上自即位以来,抑黜诸弟;既克广陵,欲更峻其科。沈怀文曰:“汉明不使其子比光武之子,前史觉得嘉话。陛下既明管、蔡之诛,愿崇唐、卫之寄。”及襄阳平,太宰义恭探知上旨,复上表请裁抑诸王,不使任边州,及悉输器甲,不准来宾;沈怀文固谏,觉得不成,乃止。
东扬州刺史颜竣遭母忧,送丧还都,上恩待犹厚,竣时对亲旧有牢骚,或语及朝廷得失。
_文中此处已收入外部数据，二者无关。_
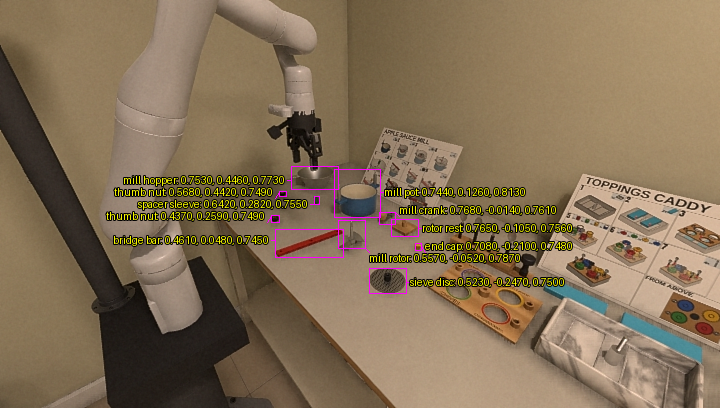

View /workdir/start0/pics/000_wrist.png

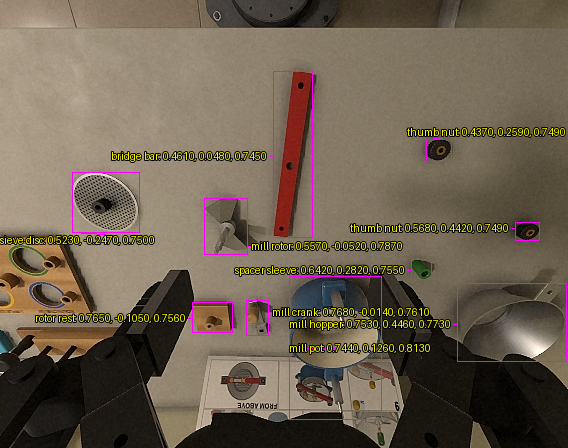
会王僧达获咎,疑竣谮之;将死,具陈竣前后怨望诽谤之语。上乃使御史中丞庾微之劾奏,免竣官。竣愈惧,上启陈谢,且请生命;上益怒,诏答曰:“卿讪讦愤懑,已孤本望;乃复过烦思虑,惧不自全,岂为下事上诚节之至邪!”及竟陵王诞反,上遂诬竣与诞通谋,蒲月,收竣付廷尉,先折其足,然后赐死。老婆徙交州,至宫亭湖,复沉其男口。
诏贬诞姓留氏,广陵城中士民,无大小悉命杀之。沈庆之请自五尺以下全之,其馀男人皆死,女子觉得军赏;犹杀三千馀口。长水校尉宗越临决,皆先刳肠抉眼,或笞面鞭腹,苦酒灌创,然后斩之,越对之,欣欣如有所得。上聚其首于石头南岸为京观,侍中沈怀文谏,不听。初,诞自知将败,使黄门吕昙济与摆布素所信者将世子景粹匿于官方,谓曰:“事若不济,思相全脱;如其不免,可深埋之。”各分以金宝赍送。既出门,并散走;唯昙济不去,携负景粹十馀日,捕得,斩之。